La quatrième édition du Festival du Film Coréen, organisée par le « Korean Cultural Center » de Bruxelles, situé au 4, Rue de la Régence, s’est tenue du 15 au 23 septembre avec 12 séances (et un concert), réparties entre les cinémas Galeries, Vendôme, le Centre culturel Jacques Franck, Bozar et la Cinémathèque du Luxembourg…
Festival du Film Coréen
Depuis une quinzaine d’années, grâce à des festivals spécialisés comme le BIFFF qui mettent cette cinématographie en valeur, les productions coréennes ont gagné en visibilité et en popularité dans notre pays. Incroyablement diverse (polars, films d’action, films d’horreur, mélodrames, films sociaux, animation, documentaires) mais toujours de qualité supérieure, l’offre en provenance de la péninsule ne cesse de démontrer l’énergie, l’inventivité et le talent exceptionnels dont font preuve les cinéastes-maison, qu’ils soient vétérans (Park Chan-wook, Kim Jee-woon, Bong Joon-ho et Na Hong-jin, le quatuor de « stars » locales) ou des novices signant des premiers ou deuxièmes films à la qualité tout simplement époustouflante. Grâce à un modèle de production d’une redoutable efficacité (pas de censure, des sujets adultes, une violence décomplexée, des thématiques ambitieuses, une critique franche et saine des institutions et des mœurs du pays), les productions coréennes, grand public et populaires, affolent très régulièrement le box-office local et en remontrent sans aucun mal aux blockbusters hollywoodiens actuels, mais également au cinéma d’auteur de tous horizons !... Petit tour d’horizon de nos coups de cœur :
-The Tiger : An Old Hunter’s Tale (2015, de Park Hoon-Jung) est un blockbuster somptueux qui se déroule en grande partie dans les montagnes enneigées du Mont Sirisan. En 1925, un vieux chasseur (incarné par la star de Oldboy, Choi Min-sik, ici très sobre et sacrément émouvant) se retrouve enrôlé dans l’armée japonaise afin de traquer et d’abattre le tigre monstrueux qui a autrefois décimé sa femme et vient de blesser mortellement son jeune fils. Le monstre en question est une bête mythologique (pourtant bien réelle), vénérée par les coréens qui le surnomment « Mountain Lord » mais dont les japonais, qui veulent conquérir son territoire, ont signé l’arrêt de mort... sans réaliser à quelle force ils avaient affaire ! Personnages complexes, intrigues politiques relatant la différence entre l’âme coréenne et l’envahisseur japonais, nombreuses et très violentes scènes de carnage humain où le tigre, créé en images de synthèse, n’a rien à envier aux effets spéciaux des films hollywoodiens… The Tiger est un film très dense qui évolue dans son second acte lorsque le film épouse le point de vue de l’animal, dont la famille a également été décimée lorsqu’il n’était qu’un « tigrou ». Epique et émouvant (les mouchoirs sont indispensables !), The Tiger est un film qui fera date et dont l’ultime image, funeste mais d’une poésie hallucinante, restera longtemps ancrée dans les mémoires !

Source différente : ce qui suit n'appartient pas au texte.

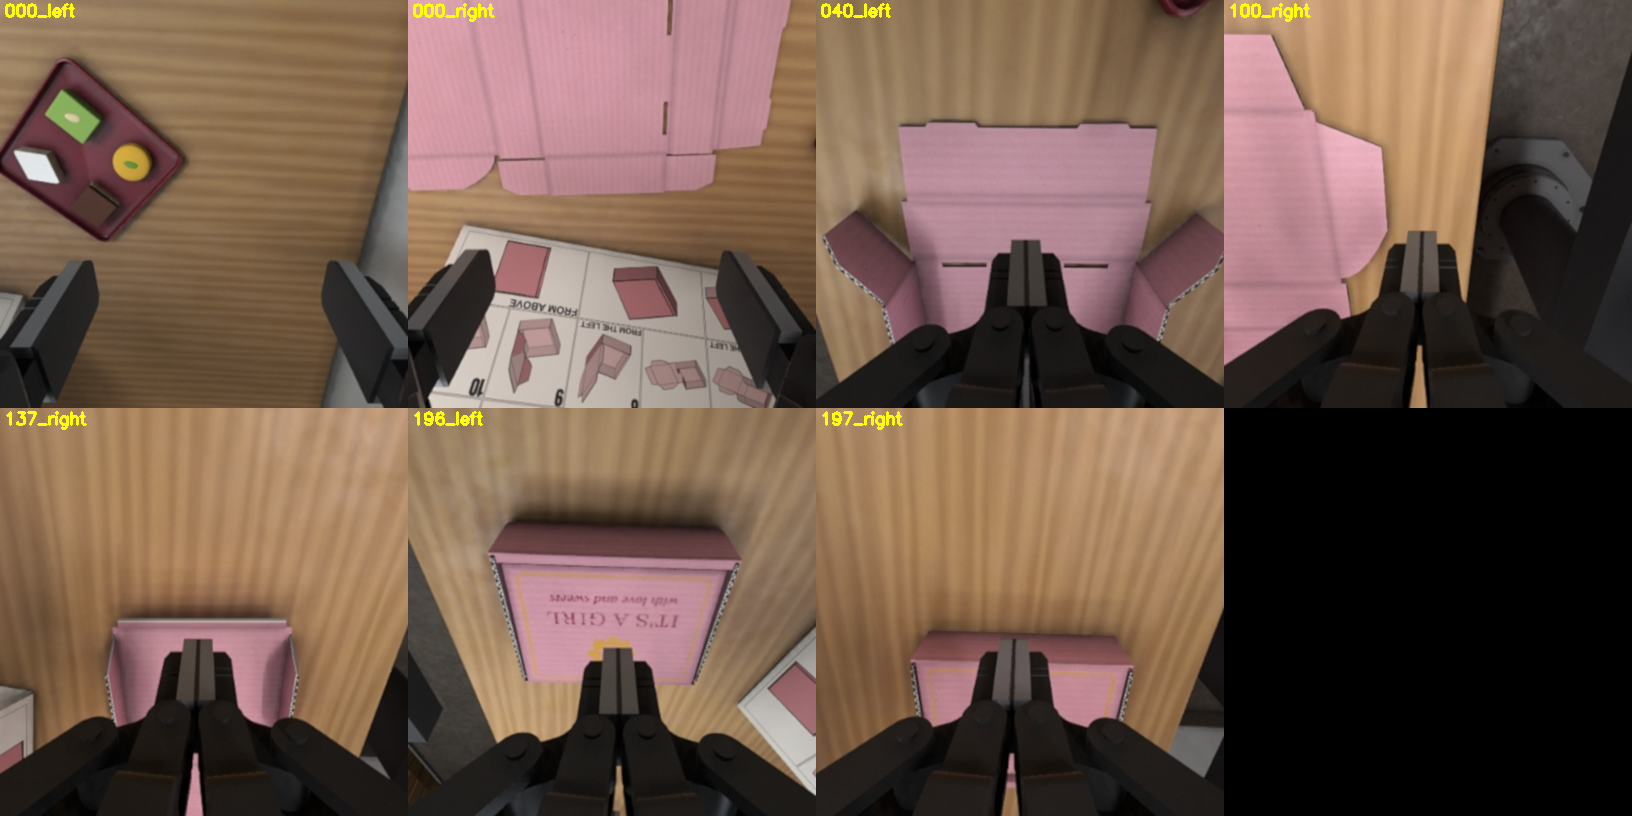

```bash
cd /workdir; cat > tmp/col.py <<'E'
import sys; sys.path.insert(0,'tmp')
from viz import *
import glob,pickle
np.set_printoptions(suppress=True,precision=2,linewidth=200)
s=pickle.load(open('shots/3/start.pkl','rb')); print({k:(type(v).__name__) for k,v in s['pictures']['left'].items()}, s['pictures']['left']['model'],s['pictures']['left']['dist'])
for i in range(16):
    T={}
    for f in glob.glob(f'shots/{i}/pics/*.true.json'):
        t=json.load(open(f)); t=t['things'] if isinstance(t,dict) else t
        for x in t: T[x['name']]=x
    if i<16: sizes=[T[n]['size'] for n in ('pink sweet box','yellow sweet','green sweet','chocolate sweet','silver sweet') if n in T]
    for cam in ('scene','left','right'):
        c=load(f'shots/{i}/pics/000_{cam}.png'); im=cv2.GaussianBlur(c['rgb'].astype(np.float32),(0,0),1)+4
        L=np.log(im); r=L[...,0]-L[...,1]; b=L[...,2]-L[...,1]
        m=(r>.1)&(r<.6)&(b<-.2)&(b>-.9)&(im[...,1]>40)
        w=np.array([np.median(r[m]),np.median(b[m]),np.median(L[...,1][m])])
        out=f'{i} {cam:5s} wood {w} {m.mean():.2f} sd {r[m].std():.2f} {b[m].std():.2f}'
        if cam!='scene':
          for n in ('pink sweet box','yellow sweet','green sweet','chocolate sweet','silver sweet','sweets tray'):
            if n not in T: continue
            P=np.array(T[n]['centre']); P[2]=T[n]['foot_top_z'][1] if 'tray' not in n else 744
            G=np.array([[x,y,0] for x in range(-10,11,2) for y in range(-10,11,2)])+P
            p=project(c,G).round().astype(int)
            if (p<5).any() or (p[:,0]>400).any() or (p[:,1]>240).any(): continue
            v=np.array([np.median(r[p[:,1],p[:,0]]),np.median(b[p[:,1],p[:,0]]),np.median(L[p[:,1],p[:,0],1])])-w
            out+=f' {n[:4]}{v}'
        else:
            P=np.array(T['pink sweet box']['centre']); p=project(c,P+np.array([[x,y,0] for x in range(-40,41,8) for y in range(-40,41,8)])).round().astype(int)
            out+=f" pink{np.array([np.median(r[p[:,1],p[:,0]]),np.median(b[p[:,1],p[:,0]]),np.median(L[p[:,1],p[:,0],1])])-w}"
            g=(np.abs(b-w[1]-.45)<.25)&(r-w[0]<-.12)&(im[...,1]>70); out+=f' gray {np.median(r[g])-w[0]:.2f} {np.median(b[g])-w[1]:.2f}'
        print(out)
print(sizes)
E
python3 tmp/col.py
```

-The Liar (2015, de Kim Dong-Myung) est un superbe mélodrame, récit des mésaventures d’une menteuse pathologique nommée Ah-Young (interprétée par la talentueuse Kim Khobi), jeune apprentie esthéticienne sans le sou, vivant dans un appartement insalubre avec sa sœur obèse, alcoolique et sans-emploi. Afin de s’inventer un quotidien plus joyeux, Ah-Young passe son temps à visiter des appartements spacieux et à traîner dans les magasins de luxe, dépensant l’argent qu’elle n’a pas, avant d’annuler les commandes par téléphone. Ayant volé quelques jolies robes, elle se fait passer pour une dame élégante de la haute société et ment comme une arracheuse de dents à chaque individu qu’elle rencontre. Elle se retrouve bientôt piégée par ses propres mensonges lorsqu’elle annonce à ses collègues son mariage avec un riche prétendant. Elle ne côtoie en fait qu’un amoureux souffre-douleur et peu fortuné, qui se saigne aux quatre veines et se ruine pour elle, espérant désespérément l’épouser alors qu’elle le méprise en secret. The Liar est un bel exemple de l’obsession coréenne pour les apparences : physiques, mais également sociales et matérielles. Etre pauvre est vécu comme une véritable calamité, comme un profond déshonneur. Sorte d’équivalent coréen du récent Irréprochable (avec Marina Foïs), entre thriller et étude sociale, The Liar est un film passionnant, au scénario malin, qui en dit long sur l’âme coréenne, encore trop engoncée dans des valeurs immuables. Une fin ambiguë renforce encore la fascination qu’exerce sur nous cette drôle de femme froide, calculatrice, fragile, parfois détestable, mais néanmoins belle et émouvante.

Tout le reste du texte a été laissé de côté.